Date: 01/14/2004 at 20:44:47
From: Colin
Subject: proof of the "quick form" of derivitives of A*X^N

I've been wondering if there is a proof for the "quick form" of the
derivative in the ax^n case?  We just learned it after using limits to
calculate the derivatives.  I like the quick method, but I'm the kind
of person who likes to know why and how things work.

Date: 01/15/2004 at 09:09:15
From: Doctor Peterson
Subject: Re: proof of the "quick form" of derivitives of A*X^N

Hi, Colin.

We first define derivatives using limits, then we apply that
definition to find simple rules for the derivatives of common
functions, and then rarely go back to the definition again.  The main
value of the definition is to allow us to prove the rules and other
theorems about derivatives.

Let's look at the function f(x) = ax^n. The derivative is

       f(x+h) - f(x)        a(x+h)^n - ax^n
  lim  ------------- = lim  ---------------
  h->0       h         h->0        h

At this point you need the binomial expansion; among other places, you
can find this discussed in our FAQ on Pascal's triangle.  Or see

  Binomial Expansions and Pascal's Triangle 

All that matters to us is the first two terms:

  (a+b)^n = a^n + n a^(n-1) b + n(n-1)/2 a^(n-2) b^2 + ...

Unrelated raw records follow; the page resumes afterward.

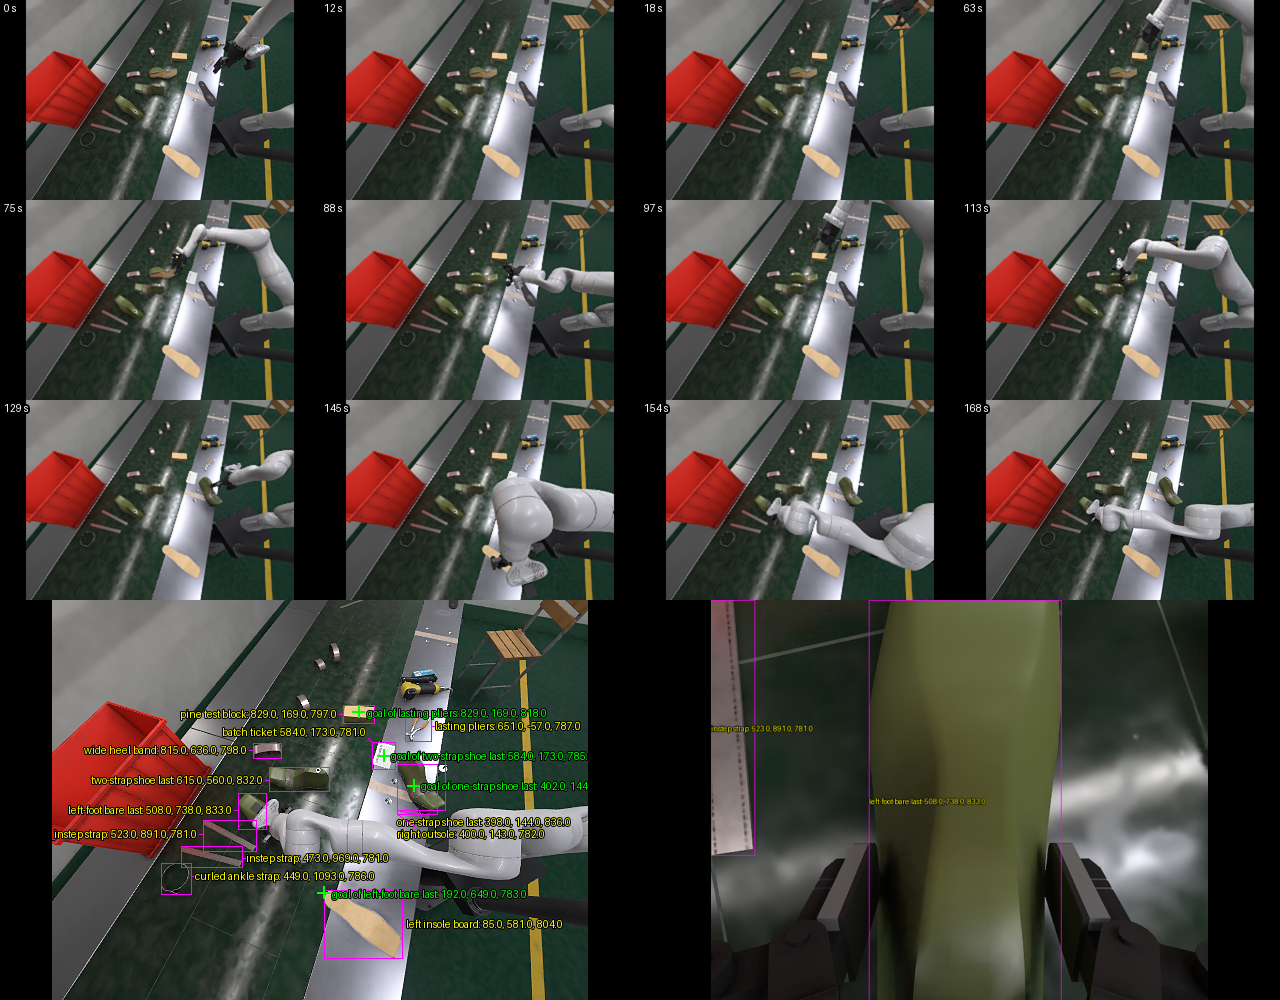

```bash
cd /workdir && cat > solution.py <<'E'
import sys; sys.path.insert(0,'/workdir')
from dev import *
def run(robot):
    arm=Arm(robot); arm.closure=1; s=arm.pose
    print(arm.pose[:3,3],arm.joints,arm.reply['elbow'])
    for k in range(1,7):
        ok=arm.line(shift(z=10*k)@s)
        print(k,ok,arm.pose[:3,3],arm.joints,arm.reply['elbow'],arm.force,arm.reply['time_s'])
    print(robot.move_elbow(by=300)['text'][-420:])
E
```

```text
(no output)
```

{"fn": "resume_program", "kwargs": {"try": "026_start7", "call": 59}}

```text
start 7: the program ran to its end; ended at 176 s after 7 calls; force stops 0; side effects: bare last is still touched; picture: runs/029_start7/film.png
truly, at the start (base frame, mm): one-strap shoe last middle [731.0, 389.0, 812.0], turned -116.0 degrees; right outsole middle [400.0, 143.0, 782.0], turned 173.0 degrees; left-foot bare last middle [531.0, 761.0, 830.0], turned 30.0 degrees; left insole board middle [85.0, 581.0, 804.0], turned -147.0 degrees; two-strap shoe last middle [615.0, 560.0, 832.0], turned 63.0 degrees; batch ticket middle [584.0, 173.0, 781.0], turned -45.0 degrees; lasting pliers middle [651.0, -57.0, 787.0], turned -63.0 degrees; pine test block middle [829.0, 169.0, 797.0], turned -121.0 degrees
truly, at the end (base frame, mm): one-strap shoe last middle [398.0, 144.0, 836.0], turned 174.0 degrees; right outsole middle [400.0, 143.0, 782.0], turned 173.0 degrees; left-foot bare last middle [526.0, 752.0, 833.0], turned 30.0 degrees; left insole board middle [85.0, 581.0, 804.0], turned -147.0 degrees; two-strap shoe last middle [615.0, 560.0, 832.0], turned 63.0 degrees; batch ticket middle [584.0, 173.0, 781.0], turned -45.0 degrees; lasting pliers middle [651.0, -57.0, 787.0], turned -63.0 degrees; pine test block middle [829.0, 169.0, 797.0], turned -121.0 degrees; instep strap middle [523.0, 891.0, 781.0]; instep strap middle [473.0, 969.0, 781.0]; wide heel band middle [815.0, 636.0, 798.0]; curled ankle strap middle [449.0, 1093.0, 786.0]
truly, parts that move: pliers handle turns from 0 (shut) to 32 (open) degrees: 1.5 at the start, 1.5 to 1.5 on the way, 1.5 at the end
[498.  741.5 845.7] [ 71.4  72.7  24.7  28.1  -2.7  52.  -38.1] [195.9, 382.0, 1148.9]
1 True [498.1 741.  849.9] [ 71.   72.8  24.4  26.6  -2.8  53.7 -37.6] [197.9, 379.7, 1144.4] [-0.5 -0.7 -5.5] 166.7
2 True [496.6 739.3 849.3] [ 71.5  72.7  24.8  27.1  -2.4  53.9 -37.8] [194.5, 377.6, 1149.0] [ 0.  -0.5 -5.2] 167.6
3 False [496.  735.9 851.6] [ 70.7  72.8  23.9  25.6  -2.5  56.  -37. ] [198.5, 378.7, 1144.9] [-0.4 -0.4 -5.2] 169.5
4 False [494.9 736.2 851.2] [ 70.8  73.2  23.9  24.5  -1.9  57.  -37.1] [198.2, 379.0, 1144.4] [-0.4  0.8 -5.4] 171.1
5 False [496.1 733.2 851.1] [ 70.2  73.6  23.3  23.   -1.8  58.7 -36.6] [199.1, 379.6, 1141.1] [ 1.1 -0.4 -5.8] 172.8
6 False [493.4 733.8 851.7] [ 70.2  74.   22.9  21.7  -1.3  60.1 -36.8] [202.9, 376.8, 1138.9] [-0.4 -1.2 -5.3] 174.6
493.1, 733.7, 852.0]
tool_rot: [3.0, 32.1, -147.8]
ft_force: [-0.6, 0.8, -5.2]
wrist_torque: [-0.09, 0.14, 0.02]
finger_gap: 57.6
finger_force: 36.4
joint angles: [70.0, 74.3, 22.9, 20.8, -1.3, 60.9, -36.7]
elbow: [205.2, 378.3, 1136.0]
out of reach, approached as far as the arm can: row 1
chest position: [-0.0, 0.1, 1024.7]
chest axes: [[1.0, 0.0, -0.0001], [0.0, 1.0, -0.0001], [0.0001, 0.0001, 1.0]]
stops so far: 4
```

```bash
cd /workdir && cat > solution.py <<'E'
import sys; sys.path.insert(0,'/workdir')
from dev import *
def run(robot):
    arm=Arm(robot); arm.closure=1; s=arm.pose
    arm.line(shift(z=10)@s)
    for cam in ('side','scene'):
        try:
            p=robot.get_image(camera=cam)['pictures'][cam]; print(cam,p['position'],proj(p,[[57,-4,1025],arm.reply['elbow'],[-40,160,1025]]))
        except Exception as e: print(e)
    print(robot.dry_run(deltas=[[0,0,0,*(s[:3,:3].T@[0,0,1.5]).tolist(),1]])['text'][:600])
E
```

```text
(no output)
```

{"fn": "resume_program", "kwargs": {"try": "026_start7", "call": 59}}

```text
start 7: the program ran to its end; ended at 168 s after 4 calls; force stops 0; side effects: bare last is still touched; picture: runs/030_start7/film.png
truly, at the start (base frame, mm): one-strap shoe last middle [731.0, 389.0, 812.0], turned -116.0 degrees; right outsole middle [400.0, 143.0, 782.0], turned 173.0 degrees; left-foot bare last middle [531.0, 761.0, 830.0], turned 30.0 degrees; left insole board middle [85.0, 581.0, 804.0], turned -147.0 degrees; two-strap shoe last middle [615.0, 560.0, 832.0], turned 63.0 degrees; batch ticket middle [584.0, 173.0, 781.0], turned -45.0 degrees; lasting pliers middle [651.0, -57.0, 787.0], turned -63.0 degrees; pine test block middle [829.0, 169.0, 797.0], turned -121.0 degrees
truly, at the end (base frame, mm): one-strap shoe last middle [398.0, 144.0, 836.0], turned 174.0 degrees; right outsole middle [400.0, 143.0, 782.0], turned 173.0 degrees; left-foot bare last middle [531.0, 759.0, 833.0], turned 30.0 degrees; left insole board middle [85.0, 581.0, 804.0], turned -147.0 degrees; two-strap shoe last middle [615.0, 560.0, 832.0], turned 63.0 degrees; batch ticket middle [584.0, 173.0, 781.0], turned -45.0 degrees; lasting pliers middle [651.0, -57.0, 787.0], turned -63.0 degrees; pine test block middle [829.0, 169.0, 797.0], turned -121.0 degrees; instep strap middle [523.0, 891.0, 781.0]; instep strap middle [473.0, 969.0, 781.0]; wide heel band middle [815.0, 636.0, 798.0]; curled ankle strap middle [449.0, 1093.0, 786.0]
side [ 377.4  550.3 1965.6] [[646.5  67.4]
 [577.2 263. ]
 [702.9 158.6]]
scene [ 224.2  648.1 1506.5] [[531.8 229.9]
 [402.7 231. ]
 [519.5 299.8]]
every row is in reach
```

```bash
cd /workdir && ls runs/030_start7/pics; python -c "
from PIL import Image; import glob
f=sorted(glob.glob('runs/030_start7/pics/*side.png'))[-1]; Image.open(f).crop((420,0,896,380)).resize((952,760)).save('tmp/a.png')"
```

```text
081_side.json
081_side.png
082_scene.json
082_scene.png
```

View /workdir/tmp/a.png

where the rest of the terms have whole coefficients with decreasing 
powers of a and increasing powers of b.  Setting a = x and b = h, and 
putting this into the derivative, we get

       a[x^n + nx^(n-1)h + n(n-1)/2 x^(n-2) h^2 + ...] - ax^n
  lim  ------------------------------------------------------
  h->0                          h

Note that the first term of the expansion will cancel with the -ax^n
at the end, leaving

       anx^(n-1)h + an(n-1)/2 x^(n-2) h^2 + ...
  lim  ----------------------------------------
  h->0                   h

Up to this point we still have the form 0/0, which means there's more 
to do.  But now we can divide by h.  The unshown terms above all have
a factor of at least h^2, so we get

   = lim [anx^(n-1) + h(an(n-1)/2 x^n-2 + ...) ]

   = anx^(n-1)

since the term with a factor of h goes to zero.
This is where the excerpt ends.